WASHINGTON (AP) -- Law enforcement officials became so concerned by President Donald Trump's behaviour in the days after he fired FBI Director James Comey that they began investigating whether he had been working for Russia against U.S. interests, The New York Times reported Friday.

The report cites unnamed former law enforcement officials and others familiar with the investigation.

The inquiry forced counterintelligence investigators to evaluate whether Trump was a potential threat to national security, and they also sought to determine whether Trump was deliberately working for Russia or had unintentionally been influenced by Moscow.

The Times reports that FBI agents and some top officials became suspicious of Trump's ties to Russia during the 2016 presidential campaign but didn't launch an investigation at that time because they weren't sure how to approach such a sensitive and important probe, according to the sources.

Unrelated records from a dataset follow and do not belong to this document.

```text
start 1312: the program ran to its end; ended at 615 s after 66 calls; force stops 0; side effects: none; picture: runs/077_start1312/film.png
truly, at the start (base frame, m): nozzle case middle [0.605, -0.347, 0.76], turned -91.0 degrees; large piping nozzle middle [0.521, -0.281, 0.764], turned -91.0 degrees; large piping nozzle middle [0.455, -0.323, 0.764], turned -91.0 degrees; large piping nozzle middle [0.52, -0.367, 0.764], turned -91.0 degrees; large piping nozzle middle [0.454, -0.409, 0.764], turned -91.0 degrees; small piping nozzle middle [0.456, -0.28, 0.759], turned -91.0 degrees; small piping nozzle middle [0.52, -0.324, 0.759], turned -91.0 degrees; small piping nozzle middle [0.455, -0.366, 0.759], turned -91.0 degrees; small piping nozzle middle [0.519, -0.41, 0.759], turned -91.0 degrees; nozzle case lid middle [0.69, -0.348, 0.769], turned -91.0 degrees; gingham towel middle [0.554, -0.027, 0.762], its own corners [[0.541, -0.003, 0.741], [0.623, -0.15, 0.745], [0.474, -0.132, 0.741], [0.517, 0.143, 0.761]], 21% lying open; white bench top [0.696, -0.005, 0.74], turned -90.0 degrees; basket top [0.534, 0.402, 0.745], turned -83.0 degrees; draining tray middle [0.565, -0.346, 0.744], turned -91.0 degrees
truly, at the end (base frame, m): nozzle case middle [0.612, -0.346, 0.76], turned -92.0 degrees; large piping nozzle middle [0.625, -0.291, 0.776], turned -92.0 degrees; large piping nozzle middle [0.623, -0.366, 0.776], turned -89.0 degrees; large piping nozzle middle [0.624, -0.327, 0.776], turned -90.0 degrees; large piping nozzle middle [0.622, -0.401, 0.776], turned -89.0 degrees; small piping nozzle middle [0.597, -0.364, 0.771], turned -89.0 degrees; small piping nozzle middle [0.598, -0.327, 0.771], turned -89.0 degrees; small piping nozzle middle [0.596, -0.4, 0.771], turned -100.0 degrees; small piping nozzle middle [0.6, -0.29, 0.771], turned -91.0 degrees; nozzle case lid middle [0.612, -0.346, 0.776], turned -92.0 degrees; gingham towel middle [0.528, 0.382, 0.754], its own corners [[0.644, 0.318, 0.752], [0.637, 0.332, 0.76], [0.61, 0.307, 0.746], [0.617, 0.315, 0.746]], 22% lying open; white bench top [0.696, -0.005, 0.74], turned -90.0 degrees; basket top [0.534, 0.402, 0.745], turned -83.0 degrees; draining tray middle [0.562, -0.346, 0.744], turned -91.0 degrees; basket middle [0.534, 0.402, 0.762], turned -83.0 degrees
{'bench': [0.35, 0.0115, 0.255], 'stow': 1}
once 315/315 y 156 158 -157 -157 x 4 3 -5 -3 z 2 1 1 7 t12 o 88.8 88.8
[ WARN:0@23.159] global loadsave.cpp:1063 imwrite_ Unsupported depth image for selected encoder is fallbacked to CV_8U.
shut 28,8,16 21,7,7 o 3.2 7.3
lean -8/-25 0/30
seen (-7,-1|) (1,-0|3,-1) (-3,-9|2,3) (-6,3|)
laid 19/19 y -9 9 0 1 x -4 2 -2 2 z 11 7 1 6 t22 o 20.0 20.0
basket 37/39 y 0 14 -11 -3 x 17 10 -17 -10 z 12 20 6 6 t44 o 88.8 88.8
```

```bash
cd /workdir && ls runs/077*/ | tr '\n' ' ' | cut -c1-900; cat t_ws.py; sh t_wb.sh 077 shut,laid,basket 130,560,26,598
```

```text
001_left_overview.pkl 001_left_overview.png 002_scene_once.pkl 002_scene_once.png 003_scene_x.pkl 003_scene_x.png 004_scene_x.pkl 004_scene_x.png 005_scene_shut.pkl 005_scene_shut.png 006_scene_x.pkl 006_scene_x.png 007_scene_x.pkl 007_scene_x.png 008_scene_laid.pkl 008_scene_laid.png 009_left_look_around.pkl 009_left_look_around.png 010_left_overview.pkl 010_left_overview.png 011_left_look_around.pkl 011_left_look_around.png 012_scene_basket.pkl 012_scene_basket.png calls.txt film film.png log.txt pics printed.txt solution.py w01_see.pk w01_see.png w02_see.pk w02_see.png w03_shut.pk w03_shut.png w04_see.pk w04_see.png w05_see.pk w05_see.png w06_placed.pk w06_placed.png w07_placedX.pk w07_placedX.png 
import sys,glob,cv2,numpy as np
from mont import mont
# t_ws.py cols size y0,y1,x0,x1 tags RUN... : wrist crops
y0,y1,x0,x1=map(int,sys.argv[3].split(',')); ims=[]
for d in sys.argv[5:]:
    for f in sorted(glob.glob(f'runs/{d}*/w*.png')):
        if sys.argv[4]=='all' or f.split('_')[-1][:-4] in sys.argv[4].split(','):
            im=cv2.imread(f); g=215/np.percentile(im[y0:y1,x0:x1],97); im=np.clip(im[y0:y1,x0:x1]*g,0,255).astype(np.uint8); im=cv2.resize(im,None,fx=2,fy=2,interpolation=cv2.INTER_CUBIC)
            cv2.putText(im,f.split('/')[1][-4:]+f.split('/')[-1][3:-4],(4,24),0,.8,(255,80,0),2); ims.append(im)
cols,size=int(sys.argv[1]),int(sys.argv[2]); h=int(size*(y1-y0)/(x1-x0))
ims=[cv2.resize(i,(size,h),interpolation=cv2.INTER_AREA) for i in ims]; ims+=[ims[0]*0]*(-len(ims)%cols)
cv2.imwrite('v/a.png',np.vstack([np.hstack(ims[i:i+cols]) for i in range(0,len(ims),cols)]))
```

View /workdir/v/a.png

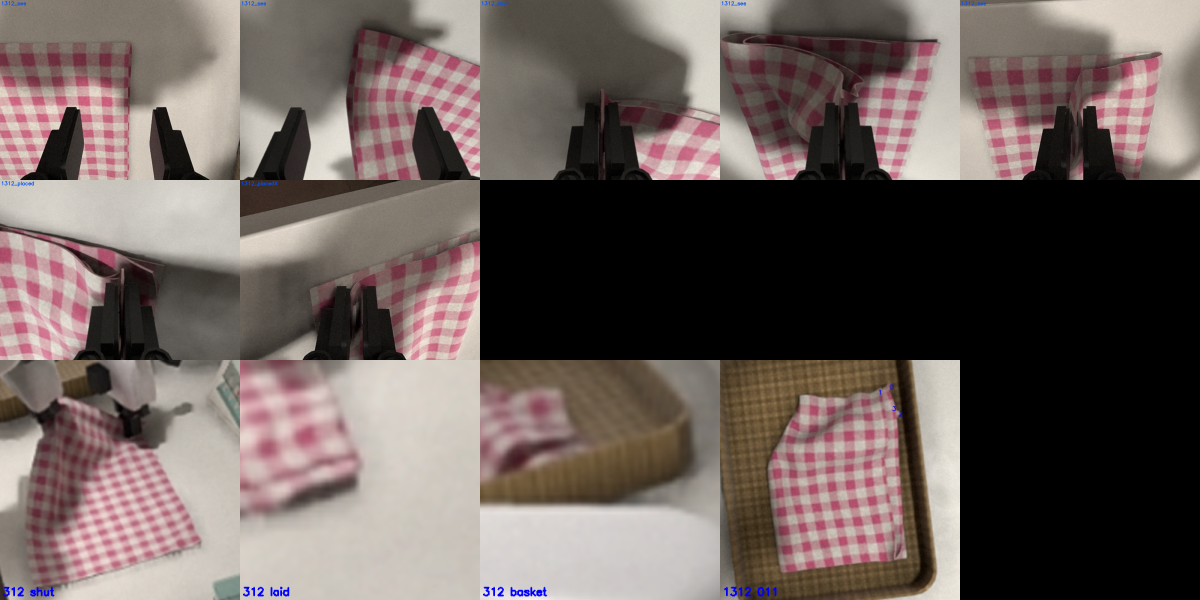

But Trump's behaviour in the days around Comey's May 2017 firing, specifically two instances in which he seemed to tie Comey's ousting to the Russia investigation, helped trigger the counterintelligence part of the investigation, according to the Times' sources.

Robert Mueller took over the investigation when he was appointed special counsel soon after Comey's firing. The overall investigation is looking into Russian election interference and whether Trump's campaign co-ordinated with the Russians. The Times says it's unclear whether Mueller is still pursuing the counterintelligence angle.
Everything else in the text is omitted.